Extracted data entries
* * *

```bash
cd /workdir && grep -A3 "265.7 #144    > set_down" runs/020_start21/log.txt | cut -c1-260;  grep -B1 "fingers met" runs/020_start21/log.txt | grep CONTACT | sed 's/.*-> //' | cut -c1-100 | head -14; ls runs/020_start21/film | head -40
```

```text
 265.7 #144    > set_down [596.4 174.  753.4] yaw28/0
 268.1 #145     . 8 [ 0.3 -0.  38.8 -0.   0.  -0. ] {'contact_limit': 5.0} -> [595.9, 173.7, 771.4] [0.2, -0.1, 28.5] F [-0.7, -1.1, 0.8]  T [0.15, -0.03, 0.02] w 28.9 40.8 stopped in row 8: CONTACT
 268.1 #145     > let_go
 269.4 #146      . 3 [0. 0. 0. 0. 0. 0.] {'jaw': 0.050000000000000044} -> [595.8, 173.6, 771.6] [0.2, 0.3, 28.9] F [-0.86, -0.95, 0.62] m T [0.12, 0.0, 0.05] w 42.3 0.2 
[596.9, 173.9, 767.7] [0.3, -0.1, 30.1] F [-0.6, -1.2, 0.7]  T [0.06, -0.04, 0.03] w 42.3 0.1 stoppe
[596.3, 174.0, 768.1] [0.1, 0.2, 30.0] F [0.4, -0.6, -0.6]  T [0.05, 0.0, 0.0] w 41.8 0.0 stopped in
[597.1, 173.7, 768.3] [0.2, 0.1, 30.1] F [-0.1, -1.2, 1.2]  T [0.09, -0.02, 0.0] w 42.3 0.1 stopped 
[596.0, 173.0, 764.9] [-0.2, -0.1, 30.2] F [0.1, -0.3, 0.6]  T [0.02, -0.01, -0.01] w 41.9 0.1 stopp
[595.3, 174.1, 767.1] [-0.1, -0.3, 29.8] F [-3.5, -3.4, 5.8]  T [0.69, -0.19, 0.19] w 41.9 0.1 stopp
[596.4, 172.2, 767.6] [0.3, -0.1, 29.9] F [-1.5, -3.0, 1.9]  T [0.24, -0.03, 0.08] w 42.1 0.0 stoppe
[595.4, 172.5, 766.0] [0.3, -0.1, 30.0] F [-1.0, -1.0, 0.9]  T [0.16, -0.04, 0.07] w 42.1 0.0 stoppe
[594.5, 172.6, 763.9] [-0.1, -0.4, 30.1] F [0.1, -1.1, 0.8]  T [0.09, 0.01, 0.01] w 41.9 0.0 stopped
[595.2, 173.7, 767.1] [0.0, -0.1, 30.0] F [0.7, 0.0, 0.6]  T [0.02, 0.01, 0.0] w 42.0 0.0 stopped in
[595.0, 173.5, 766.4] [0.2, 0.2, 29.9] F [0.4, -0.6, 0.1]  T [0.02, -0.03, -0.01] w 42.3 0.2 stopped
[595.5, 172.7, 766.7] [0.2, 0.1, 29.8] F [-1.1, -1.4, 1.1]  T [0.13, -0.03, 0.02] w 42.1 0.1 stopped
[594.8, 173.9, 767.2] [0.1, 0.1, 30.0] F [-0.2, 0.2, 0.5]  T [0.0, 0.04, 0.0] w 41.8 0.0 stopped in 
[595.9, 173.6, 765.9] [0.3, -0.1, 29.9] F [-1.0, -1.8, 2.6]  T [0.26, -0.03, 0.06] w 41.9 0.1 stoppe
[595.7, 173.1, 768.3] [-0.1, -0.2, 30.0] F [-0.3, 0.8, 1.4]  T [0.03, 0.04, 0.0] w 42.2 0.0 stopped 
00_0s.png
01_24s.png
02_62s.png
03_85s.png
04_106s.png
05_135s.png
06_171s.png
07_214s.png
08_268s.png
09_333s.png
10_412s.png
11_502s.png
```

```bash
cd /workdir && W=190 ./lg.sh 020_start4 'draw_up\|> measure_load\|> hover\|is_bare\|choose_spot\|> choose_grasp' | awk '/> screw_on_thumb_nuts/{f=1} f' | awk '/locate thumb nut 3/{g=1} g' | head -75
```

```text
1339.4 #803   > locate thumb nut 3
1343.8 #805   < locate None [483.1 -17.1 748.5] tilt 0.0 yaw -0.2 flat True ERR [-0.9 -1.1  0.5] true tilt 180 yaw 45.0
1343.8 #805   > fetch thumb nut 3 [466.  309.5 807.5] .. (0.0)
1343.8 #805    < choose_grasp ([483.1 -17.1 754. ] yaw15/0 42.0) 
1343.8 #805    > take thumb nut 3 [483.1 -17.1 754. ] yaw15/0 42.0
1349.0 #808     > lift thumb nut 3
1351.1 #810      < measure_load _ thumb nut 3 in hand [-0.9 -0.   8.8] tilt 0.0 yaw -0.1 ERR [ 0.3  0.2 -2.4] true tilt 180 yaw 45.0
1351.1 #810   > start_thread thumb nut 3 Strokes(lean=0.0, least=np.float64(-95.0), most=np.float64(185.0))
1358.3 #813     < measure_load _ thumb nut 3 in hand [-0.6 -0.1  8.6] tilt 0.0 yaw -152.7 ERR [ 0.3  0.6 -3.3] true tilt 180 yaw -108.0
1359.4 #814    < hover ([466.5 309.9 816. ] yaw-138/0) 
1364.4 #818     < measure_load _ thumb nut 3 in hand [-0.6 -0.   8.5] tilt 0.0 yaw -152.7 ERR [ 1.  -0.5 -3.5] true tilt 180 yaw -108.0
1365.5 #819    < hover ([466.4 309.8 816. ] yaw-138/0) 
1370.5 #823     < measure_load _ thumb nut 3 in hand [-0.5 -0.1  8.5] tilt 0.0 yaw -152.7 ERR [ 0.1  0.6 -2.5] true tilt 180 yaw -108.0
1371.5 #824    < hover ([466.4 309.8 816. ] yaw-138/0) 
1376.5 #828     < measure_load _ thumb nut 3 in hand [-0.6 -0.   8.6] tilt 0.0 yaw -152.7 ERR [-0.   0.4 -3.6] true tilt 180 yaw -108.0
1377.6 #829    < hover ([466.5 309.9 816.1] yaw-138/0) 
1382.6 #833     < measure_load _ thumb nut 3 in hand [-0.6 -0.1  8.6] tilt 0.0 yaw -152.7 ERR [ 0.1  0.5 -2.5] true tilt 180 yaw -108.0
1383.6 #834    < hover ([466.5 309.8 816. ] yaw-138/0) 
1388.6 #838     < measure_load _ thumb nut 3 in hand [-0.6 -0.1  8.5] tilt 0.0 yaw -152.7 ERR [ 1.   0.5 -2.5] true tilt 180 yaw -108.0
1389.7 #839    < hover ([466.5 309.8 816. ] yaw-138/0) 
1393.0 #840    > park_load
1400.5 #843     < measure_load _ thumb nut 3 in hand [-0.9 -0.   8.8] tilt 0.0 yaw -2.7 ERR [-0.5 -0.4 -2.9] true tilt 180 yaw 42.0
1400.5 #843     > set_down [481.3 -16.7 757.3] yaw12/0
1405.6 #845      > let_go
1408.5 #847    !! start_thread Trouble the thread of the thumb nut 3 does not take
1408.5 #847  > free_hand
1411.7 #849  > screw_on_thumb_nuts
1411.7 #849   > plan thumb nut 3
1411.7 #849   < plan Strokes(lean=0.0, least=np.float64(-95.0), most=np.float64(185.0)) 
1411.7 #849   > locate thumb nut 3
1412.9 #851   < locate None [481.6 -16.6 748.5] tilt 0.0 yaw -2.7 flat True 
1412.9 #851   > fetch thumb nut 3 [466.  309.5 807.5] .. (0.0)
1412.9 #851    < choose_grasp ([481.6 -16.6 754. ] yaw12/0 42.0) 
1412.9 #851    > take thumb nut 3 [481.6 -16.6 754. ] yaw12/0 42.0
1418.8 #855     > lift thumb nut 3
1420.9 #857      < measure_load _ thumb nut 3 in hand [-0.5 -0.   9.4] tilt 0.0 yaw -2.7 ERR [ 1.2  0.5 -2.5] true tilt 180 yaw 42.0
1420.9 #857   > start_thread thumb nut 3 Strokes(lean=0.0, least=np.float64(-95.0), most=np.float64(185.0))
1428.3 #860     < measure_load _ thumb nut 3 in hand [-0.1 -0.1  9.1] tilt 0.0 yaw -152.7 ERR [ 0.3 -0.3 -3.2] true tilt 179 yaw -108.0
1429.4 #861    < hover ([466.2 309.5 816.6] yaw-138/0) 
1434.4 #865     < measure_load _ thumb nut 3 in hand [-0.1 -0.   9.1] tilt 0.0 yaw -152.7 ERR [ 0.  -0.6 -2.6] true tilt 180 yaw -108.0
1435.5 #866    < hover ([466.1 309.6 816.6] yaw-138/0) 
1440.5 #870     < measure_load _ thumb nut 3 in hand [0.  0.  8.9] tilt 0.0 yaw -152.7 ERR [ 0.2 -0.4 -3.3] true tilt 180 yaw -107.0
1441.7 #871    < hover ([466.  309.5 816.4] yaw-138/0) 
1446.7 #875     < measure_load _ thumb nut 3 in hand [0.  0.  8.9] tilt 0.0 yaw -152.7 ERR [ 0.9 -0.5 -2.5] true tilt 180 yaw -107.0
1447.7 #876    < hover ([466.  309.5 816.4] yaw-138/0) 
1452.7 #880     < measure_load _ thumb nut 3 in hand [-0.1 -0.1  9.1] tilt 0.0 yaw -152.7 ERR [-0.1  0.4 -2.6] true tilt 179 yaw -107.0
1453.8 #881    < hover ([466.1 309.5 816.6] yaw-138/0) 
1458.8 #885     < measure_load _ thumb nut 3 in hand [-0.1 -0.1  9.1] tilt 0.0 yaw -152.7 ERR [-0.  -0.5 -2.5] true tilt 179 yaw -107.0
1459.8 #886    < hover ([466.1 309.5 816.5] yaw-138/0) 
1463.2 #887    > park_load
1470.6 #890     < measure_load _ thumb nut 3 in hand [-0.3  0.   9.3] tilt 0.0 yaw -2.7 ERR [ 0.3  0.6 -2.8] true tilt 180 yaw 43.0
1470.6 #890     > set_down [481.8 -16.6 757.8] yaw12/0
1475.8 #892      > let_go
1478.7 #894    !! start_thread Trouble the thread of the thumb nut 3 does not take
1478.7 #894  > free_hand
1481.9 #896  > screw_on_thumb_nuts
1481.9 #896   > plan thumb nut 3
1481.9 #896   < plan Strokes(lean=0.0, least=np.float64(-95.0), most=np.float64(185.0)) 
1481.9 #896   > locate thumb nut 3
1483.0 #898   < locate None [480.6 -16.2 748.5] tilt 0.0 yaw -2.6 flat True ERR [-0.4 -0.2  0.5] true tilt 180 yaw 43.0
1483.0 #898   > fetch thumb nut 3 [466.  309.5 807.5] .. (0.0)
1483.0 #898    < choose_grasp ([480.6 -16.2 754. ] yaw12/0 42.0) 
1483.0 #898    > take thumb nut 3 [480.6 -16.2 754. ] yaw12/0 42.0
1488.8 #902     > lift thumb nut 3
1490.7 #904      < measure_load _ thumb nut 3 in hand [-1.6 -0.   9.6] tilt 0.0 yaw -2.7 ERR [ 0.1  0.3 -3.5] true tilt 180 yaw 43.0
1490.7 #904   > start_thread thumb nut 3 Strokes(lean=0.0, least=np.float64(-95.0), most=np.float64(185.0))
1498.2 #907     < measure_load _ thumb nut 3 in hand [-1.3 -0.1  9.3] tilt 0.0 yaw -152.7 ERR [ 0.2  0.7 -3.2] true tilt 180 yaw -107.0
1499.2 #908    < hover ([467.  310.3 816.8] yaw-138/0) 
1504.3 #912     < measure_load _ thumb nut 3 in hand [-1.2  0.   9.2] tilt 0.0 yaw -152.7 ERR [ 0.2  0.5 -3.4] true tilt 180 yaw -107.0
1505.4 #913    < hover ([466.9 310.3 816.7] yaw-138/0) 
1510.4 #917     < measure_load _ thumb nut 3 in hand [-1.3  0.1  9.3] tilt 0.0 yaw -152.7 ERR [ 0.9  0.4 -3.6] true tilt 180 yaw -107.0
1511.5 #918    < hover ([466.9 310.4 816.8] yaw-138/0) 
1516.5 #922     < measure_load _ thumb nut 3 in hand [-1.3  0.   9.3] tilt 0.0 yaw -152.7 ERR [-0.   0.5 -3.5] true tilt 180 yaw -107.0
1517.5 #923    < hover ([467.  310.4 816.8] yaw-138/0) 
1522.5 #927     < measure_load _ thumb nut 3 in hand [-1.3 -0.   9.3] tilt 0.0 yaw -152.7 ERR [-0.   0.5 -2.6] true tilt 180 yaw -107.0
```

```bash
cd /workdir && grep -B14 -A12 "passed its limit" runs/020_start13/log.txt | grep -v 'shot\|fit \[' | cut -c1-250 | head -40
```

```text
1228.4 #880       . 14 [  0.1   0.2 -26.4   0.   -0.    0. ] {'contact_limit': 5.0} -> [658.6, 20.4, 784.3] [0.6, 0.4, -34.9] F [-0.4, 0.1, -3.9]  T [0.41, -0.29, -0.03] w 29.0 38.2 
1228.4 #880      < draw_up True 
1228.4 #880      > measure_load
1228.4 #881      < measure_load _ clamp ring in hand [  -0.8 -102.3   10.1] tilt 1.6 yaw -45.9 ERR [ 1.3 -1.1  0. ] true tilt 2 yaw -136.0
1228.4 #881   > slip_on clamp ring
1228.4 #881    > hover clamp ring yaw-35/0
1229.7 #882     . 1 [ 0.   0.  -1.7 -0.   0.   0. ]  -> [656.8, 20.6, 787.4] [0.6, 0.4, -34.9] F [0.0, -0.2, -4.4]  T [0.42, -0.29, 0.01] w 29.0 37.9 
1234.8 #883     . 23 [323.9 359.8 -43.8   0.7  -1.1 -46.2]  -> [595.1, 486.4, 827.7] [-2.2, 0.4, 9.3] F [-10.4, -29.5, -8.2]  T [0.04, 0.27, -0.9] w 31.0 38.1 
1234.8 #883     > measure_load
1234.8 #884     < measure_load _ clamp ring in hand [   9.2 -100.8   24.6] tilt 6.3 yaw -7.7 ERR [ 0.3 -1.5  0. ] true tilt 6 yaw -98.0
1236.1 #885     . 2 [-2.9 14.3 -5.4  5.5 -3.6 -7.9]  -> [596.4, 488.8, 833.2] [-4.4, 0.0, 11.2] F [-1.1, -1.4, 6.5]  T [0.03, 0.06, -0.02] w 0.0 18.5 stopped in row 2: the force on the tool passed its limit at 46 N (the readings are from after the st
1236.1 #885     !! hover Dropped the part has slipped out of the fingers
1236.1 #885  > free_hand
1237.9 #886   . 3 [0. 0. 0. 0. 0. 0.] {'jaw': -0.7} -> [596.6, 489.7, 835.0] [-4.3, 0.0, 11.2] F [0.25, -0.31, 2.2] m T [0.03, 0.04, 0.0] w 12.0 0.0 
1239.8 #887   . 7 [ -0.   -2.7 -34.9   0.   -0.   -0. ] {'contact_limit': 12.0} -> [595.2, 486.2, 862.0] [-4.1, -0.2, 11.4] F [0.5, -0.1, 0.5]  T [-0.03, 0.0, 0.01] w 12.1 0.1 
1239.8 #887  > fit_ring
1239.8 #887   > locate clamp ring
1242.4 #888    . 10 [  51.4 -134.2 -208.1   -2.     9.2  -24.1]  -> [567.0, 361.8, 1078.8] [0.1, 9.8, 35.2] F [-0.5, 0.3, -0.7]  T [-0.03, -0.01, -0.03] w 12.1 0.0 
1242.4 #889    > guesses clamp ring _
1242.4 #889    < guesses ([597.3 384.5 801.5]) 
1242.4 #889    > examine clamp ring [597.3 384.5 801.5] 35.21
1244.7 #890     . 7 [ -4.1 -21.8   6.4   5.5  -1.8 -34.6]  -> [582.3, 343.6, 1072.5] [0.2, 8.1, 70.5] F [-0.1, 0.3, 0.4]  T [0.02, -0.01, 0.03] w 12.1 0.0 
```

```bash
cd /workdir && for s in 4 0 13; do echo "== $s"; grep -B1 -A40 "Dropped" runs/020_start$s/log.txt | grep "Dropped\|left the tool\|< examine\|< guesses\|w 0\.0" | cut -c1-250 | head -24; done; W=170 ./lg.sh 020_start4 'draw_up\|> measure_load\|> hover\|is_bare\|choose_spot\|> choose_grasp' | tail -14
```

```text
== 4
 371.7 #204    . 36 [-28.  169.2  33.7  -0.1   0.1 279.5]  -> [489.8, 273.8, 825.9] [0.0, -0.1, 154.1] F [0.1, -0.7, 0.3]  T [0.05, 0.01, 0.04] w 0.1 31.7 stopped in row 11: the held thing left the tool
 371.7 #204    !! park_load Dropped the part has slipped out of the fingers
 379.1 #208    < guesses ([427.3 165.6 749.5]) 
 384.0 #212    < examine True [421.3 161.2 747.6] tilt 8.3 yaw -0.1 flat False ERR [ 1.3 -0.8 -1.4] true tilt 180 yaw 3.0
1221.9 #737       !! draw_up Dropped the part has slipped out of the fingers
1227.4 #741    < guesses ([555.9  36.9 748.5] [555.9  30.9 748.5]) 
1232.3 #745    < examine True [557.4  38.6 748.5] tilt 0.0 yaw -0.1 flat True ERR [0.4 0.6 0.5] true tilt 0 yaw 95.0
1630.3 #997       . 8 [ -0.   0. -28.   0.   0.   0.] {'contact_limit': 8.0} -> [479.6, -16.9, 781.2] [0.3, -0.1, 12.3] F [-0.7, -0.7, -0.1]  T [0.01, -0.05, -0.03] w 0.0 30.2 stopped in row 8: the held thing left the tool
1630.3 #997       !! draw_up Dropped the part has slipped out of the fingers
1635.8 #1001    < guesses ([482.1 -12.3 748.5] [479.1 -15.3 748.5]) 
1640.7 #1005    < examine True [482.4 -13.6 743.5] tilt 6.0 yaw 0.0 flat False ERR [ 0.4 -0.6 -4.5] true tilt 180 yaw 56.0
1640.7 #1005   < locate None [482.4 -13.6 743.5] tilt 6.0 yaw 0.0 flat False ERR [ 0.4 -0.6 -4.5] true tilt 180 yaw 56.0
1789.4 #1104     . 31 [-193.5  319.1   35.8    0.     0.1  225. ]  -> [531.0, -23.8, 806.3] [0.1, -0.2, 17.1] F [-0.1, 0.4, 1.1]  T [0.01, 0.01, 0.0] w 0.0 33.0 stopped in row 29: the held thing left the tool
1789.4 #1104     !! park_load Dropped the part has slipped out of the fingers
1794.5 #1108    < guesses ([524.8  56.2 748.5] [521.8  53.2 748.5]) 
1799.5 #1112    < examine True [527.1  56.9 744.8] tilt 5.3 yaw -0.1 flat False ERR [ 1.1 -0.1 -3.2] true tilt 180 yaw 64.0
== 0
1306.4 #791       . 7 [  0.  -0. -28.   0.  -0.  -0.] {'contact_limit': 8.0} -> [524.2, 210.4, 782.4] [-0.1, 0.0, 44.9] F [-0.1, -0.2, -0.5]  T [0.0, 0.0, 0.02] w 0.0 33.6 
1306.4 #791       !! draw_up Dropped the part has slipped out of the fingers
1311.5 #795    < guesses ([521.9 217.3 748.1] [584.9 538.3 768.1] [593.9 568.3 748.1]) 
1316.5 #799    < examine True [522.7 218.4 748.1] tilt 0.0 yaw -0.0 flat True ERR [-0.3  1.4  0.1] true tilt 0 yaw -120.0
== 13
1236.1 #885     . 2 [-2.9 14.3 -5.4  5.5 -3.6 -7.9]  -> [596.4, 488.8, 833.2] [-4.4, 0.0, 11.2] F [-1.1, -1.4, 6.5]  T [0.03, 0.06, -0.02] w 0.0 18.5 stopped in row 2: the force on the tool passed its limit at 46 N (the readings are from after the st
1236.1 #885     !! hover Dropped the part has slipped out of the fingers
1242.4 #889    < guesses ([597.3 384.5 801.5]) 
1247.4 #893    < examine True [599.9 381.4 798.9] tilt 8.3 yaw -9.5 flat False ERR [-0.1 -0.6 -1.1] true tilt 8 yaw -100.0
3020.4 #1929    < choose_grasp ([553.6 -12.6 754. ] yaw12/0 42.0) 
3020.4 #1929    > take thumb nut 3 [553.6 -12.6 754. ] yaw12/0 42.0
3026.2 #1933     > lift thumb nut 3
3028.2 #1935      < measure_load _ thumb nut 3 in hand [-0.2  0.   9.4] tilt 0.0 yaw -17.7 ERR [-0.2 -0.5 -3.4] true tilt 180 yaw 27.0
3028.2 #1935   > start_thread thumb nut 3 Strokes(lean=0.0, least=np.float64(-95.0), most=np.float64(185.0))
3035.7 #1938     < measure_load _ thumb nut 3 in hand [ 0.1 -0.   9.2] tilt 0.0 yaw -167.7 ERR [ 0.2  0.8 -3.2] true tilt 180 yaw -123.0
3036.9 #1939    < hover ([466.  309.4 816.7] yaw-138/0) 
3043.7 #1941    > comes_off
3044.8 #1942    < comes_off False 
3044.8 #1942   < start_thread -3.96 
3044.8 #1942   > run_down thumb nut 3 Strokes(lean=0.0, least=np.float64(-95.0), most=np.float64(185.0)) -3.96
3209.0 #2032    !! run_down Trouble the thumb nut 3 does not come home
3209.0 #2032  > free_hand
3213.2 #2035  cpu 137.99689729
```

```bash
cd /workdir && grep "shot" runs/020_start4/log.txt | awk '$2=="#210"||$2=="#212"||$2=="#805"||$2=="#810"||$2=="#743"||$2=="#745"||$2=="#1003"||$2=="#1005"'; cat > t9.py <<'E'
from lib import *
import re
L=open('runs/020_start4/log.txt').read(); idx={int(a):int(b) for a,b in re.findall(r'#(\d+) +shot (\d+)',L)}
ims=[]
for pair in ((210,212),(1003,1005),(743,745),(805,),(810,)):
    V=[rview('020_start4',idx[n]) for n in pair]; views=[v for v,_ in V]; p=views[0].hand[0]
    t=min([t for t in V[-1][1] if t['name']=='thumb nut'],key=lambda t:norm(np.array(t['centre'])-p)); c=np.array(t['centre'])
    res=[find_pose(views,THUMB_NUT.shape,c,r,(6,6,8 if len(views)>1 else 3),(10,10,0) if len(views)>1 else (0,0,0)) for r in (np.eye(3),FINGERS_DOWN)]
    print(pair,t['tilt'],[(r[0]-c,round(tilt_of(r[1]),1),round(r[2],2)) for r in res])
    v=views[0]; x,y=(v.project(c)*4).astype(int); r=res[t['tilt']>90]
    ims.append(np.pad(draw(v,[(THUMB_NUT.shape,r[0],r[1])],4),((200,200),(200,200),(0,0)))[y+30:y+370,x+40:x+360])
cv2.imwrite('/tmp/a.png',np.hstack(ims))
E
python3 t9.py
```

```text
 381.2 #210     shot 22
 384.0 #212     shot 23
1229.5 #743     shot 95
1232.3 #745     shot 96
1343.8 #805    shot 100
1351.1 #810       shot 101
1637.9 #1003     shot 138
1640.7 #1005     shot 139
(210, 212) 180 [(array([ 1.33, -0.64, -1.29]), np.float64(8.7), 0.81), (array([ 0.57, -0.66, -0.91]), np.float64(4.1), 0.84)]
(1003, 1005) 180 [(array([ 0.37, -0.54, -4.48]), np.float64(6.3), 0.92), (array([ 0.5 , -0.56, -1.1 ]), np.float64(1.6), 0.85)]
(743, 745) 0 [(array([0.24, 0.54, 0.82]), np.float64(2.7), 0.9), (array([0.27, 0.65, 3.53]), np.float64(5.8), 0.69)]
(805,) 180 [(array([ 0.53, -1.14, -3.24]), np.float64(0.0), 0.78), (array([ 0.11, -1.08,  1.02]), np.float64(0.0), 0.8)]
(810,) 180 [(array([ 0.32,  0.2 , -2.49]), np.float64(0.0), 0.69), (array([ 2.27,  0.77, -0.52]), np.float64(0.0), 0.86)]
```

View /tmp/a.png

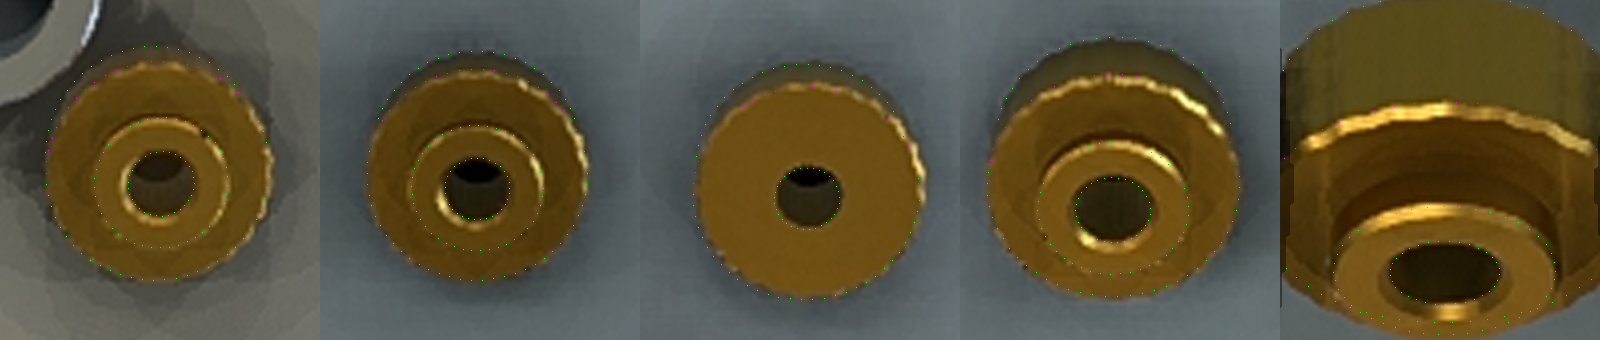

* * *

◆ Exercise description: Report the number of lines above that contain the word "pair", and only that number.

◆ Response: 3